Mason stopped and shivered in spite of his greatcoat and the fingers of occasional steam from the waiting train curling about him. He began to count the rivets studding the barrel of the locomotive’s engine. It was still a polished black, but the occasional rust spots reminded him of too many blood-flecked bandages. A faint sheen of sweat misted his forehead, congregating under his cap band. Wretched thing. Fumbling for his handkerchief, he snatched under the peak. It came away grey and sodden. He stared at it momentarily ashamed and clutched his case until his knuckles whitened and then exhaled heavily, once, twice. That’s it, he ordered himself. In. Out. None of the scuttling passengers noticed him talking to himself. Everyone was mad these days.

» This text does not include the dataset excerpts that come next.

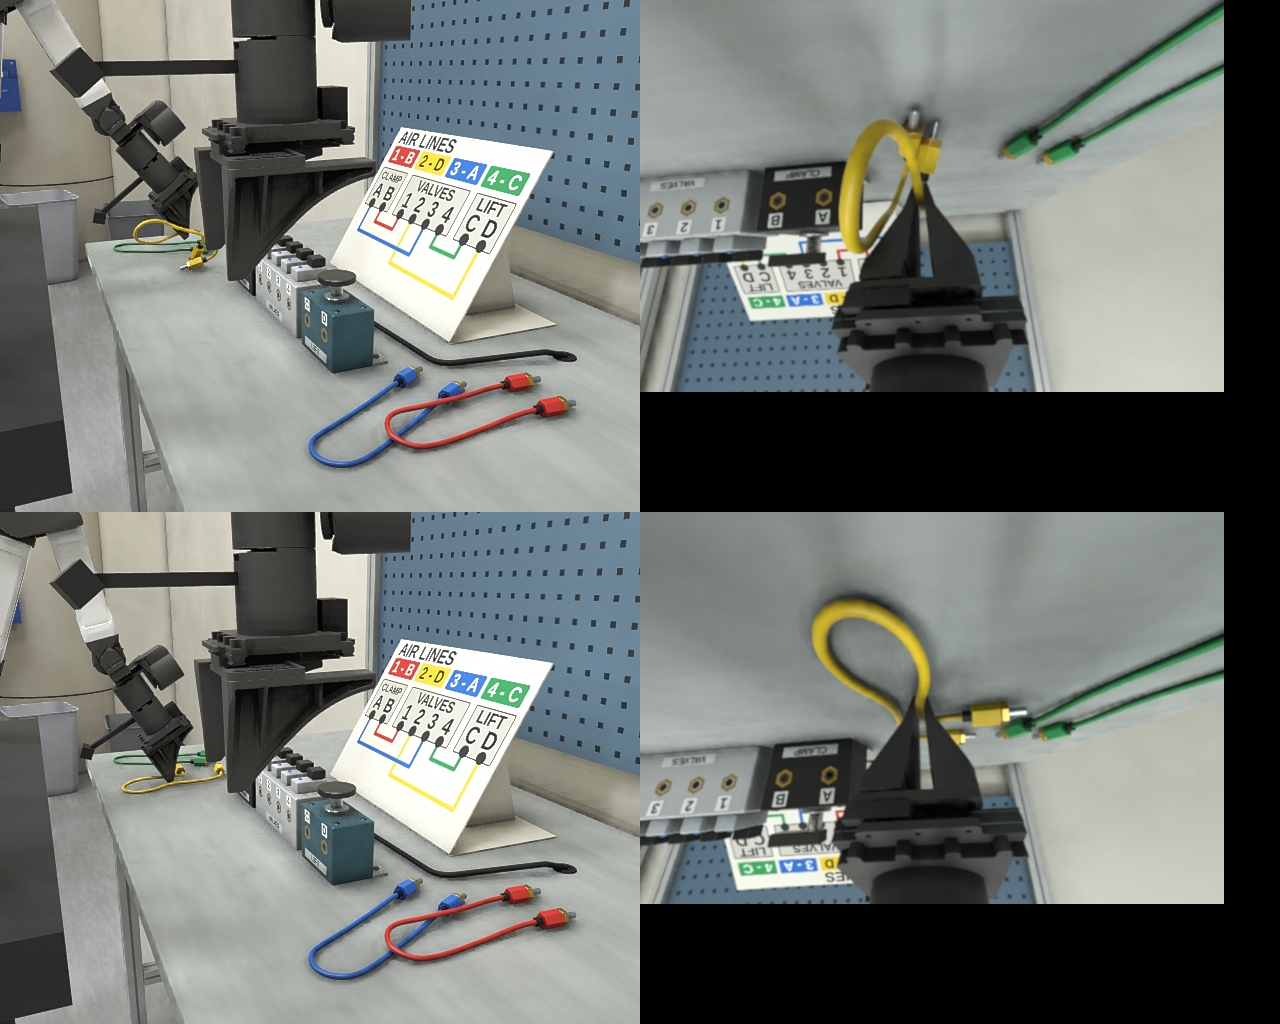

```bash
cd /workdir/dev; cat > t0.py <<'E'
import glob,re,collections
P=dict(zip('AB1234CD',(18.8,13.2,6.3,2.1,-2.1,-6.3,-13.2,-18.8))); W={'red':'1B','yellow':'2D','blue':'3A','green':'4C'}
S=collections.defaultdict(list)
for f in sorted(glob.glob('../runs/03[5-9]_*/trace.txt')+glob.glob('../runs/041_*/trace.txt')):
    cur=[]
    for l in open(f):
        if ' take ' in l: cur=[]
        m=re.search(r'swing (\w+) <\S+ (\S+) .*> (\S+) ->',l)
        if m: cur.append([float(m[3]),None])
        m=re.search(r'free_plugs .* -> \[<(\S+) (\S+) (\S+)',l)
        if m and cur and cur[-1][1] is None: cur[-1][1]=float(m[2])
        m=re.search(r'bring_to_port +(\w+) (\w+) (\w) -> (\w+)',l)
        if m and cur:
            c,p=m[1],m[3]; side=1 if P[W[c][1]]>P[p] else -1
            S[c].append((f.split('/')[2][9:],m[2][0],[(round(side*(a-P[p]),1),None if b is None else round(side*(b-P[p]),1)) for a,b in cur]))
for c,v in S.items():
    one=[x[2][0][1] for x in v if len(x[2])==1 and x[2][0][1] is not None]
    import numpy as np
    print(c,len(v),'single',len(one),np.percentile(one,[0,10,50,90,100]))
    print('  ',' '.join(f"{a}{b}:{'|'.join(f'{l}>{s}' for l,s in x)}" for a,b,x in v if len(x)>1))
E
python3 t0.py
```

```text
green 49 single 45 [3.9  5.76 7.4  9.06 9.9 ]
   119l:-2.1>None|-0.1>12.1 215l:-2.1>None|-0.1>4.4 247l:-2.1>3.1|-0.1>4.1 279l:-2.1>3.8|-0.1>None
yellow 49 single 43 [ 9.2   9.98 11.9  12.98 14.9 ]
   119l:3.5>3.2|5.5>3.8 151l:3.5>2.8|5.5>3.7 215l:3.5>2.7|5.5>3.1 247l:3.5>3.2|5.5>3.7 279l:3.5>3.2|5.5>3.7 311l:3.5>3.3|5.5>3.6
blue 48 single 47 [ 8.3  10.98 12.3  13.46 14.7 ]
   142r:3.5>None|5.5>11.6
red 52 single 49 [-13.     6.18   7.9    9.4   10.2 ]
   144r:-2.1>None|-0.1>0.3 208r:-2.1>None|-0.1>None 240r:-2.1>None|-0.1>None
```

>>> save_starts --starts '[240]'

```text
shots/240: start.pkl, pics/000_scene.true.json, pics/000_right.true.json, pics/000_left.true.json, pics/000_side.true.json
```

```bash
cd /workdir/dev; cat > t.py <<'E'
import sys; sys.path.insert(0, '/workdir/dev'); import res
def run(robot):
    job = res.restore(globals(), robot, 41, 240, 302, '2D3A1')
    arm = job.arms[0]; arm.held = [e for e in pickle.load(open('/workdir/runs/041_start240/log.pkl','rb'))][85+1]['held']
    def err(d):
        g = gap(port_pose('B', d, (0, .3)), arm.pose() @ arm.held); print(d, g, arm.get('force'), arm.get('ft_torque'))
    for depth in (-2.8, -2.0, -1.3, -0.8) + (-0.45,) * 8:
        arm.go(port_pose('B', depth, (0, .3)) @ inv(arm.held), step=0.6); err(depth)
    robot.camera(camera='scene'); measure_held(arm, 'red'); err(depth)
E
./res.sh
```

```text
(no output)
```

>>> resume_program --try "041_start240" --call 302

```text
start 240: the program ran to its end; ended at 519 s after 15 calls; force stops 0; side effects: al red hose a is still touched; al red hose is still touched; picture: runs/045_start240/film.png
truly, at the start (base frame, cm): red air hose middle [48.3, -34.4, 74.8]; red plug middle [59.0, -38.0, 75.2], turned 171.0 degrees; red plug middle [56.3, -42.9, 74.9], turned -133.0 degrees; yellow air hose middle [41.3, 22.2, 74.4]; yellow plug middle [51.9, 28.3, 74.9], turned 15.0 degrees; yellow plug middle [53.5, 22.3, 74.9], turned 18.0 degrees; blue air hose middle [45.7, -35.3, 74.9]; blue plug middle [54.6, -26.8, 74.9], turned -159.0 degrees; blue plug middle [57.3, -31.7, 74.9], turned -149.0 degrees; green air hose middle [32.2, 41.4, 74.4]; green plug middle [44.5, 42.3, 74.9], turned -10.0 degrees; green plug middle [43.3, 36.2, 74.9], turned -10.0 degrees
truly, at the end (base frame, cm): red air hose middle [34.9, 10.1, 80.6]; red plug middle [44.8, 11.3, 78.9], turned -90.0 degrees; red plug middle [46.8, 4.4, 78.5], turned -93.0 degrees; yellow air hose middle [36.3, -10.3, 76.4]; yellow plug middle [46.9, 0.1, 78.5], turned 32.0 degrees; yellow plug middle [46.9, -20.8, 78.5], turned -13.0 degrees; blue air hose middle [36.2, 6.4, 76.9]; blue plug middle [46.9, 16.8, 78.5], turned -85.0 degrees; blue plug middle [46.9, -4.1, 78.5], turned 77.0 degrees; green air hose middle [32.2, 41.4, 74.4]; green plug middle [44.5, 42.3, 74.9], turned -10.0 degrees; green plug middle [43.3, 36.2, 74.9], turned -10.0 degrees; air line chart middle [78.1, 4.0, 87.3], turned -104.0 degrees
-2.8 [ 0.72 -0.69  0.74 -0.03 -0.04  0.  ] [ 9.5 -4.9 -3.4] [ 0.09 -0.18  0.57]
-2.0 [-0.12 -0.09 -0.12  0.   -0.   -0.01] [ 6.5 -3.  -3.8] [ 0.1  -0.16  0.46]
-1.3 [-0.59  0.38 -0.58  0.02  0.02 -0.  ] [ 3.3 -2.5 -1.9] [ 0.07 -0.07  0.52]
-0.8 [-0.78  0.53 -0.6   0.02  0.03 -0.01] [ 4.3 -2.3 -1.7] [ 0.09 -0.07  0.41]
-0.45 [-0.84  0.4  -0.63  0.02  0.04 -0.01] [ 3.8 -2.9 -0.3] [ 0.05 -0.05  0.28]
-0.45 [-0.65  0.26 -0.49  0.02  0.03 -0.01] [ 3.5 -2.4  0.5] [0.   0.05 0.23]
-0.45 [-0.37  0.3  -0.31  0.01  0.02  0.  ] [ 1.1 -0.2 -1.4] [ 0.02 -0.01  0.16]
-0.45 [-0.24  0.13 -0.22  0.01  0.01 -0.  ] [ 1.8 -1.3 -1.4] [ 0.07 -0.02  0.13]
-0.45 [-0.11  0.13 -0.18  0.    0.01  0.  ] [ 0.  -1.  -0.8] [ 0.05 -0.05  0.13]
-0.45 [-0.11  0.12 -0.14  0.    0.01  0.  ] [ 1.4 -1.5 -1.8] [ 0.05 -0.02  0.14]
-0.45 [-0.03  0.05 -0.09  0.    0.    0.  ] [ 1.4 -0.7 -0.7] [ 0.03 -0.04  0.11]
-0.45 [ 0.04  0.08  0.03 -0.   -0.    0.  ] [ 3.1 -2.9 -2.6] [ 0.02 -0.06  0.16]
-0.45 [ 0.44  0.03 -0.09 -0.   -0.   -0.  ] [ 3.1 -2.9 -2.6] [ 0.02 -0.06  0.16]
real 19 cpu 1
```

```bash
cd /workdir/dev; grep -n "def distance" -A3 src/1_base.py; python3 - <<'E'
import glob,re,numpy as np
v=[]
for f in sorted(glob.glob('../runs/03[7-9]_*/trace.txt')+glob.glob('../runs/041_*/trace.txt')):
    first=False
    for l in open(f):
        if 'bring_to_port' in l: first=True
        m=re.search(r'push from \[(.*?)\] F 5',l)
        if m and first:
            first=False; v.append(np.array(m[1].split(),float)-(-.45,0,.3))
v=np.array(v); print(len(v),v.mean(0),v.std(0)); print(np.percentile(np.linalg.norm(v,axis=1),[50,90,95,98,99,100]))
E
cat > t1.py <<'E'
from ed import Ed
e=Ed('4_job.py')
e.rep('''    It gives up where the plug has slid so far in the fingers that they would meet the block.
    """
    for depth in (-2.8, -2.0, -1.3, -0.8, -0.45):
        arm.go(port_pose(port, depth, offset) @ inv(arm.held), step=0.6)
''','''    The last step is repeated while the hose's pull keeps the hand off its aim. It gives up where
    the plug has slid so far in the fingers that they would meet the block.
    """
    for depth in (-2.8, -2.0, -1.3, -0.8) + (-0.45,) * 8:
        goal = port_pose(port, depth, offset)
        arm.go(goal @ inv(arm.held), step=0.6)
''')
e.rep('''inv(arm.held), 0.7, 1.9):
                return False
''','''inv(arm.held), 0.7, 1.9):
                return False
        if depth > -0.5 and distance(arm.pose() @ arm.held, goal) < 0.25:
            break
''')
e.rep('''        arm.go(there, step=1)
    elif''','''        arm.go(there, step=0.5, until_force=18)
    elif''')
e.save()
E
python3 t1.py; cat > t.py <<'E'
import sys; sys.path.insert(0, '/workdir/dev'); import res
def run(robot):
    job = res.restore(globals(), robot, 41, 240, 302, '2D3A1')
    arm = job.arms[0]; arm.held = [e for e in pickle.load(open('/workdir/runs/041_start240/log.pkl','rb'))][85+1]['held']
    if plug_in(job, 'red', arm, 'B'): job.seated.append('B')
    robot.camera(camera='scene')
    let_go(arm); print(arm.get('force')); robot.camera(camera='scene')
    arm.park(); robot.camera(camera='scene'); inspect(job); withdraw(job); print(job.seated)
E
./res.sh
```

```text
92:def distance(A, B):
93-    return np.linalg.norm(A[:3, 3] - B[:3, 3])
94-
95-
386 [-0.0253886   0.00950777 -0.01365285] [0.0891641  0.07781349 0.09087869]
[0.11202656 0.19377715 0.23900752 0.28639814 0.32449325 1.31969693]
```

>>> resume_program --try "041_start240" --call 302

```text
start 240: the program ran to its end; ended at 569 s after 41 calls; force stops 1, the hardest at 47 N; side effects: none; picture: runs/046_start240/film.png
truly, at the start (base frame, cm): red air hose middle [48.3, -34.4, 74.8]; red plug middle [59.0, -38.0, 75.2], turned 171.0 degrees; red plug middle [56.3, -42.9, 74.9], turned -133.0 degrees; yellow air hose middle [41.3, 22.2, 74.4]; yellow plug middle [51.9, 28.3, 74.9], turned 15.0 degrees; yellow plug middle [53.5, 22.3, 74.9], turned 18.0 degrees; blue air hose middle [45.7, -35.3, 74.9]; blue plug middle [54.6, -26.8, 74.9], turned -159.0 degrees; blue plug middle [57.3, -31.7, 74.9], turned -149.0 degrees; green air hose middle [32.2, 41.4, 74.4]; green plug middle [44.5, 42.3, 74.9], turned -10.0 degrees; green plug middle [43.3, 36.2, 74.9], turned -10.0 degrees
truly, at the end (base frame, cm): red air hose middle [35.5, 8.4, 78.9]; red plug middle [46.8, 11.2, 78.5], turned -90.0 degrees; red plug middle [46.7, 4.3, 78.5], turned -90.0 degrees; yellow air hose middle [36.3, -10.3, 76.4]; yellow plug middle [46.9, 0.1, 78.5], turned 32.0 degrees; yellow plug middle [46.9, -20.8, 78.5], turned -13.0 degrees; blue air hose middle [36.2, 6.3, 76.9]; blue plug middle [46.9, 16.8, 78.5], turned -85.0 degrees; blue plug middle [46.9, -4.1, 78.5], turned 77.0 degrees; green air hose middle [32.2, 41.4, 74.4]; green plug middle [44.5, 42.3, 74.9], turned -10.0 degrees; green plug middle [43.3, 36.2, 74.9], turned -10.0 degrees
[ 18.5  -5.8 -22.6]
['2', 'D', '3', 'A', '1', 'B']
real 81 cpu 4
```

All around him filtered the rough chatter of men curious about their destination, but Mason didn’t care. Just another camp. Just another stepping stone. Usual routine, drill, training, mess dining, recovery, recuperation, return.
‘Captain Mason? Sir?’ The voice, deferential of course, broke his barrier. ‘You need to board now, sir. The train’s leaving in one minute.’
‘What? Oh, thank you Henshaw. I’ll see you when we arrive.’
‘Very good sir.’ The little corporal performed his peculiar salute and shuffled away.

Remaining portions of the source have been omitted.